Я поспешил дальше, однако не смог отказать себе в удовольствии обернуться на башню еще несколько раз. Вот почему я не единожды споткнулся о булыжники, которые зачем-то выковыряли из земли и сложили разновысокими пирамидками. В углублениях на дороге собралась дождевая вода, а там, где она успела высохнуть, возникли отвратительного вида сточные ямы, полные глины, песка и всяческой дряни. Рассыпанный набор, разлитая типографская краска. Как будто некий цензор приказал «Хватит!» — и велел начать все сначала.
На мостовой дыр было еще больше, так что если какой-нибудь автомобиль и отваживался ехать по ней, то ему приходилось двигаться очень медленно и забавно вилять из стороны в сторону. За поворотом на Венцигову улица оказалась совсем разбита, ямки и ямищи сменились слоем черной грязи, над которой кое-где возвышались каменные островки с причудливыми полузатопленными краями. Пока это удавалось, я перепрыгивал с одного островка на другой, а потом мне пришлось довольствоваться самыми высокими грязевыми кочками.
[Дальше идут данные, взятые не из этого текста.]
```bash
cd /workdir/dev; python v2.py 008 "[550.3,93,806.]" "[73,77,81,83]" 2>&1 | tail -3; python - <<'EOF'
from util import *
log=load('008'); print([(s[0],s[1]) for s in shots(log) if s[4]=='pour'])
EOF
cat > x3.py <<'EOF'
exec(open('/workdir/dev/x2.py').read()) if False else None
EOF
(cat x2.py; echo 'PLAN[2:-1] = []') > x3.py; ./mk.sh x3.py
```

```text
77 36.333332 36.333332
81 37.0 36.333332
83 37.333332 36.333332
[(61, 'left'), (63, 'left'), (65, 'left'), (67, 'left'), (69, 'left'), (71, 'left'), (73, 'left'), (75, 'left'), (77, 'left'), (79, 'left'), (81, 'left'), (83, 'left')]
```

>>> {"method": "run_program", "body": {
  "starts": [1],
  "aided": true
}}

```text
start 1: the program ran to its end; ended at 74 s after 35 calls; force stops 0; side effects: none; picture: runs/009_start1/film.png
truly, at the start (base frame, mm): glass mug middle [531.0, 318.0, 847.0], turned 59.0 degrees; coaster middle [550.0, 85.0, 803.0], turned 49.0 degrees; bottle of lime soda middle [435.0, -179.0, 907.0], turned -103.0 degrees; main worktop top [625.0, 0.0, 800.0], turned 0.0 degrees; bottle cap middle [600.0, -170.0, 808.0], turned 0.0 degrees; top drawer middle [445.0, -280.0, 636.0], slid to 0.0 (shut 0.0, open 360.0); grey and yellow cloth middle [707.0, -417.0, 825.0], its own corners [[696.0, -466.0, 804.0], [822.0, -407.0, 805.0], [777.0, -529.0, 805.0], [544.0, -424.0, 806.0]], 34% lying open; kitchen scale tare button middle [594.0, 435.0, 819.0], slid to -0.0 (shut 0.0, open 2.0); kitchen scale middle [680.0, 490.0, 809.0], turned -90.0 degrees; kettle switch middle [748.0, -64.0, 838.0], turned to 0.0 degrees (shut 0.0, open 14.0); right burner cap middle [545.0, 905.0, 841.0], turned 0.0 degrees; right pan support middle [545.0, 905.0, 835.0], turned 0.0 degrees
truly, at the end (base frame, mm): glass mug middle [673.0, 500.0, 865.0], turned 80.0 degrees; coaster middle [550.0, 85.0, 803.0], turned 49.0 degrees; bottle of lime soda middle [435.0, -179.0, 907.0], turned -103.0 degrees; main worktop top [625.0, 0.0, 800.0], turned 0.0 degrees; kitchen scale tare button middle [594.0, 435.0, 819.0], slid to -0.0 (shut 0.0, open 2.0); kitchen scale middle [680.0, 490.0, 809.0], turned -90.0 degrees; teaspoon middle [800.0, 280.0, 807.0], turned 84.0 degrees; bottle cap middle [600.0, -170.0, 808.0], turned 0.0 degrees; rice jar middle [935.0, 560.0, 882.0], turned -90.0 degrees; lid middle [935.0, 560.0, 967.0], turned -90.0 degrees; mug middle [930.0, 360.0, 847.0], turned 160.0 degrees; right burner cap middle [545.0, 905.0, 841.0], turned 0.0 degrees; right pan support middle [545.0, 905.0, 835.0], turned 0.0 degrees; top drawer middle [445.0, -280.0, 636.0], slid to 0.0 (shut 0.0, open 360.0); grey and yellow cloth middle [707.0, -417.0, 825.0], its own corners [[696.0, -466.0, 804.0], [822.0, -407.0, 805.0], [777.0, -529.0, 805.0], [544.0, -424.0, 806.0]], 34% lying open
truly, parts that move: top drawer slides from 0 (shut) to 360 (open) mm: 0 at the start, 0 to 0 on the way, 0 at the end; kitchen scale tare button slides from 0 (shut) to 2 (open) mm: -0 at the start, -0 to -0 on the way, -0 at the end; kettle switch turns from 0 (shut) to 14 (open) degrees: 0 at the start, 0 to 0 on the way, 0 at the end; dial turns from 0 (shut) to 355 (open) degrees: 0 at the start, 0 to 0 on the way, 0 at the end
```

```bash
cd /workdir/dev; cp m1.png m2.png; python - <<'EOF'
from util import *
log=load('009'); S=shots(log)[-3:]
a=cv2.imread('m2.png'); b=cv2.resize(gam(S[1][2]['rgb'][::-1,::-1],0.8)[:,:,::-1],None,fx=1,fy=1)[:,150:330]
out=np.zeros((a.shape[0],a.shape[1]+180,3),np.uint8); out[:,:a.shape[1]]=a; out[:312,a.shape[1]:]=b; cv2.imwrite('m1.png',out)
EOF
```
За углом здания медицинского факультета я увидел храм. Мостовая тут пропала окончательно, будто ее никогда и не было. Однако взамен появилась укатанная дорога, которая привлекла мое внимание тем, что ее колеи были напрочь лишены следов от автомобильных шин. Словно бы по ней ездили только на телегах. Я поднял один из редких уже булыжников — меня заинтересовал его цвет. Не серый, белый или красноватый, как ниже в городе. Здесь, на вершине холма, обработанный мастеровым камень пронизывали зеленоватые жилки.
Камни, которыми были разбиты окна пражских архитекторов, брали отсюда.
Я услышал что-то вроде нетерпеливого вздоха и поднял голову. Передо мной во всей своей торжественной красе высился храм Пресвятой Девы Марии и Святого Карла Великого на Карлове, шестой храм пражского Семихрамья. Солнечные лучи почти отвесно падали на три медных купола, и фонари и маковки горели, словно костры на верхушке легендарного маяка. Во второй раз за день мне пришлось закрыть разболевшиеся глаза. Когда они наконец привыкли к этому неземному сиянию и я смог широко открыть их, то увидел Розету.
Она стояла в дверях северного портала на том же месте, где в прошлый раз стоял Гмюнд, и смотрела прямо на меня. На ней было длинное черное одеяние, придававшее ей сходство с монашкой — правда, с монашкой, не покрывшей голову. Распущенные волосы обрамляли худое бледное лицо и падали на плечи и грудь. Ее взгляд ничего не выражал: на меня смотрели пустые глаза, и это было так непривычно, что наводило на мысль о нарочитости… и вдобавок эти свирепо поджатые — а прежде такие манящие — губы. Она изменилась, стала чужой и неприступной, такой, какой я ее уже однажды видел… Да, именно эта женщина стояла тогда в окне Главовского института. От ее красоты веяло ужасом.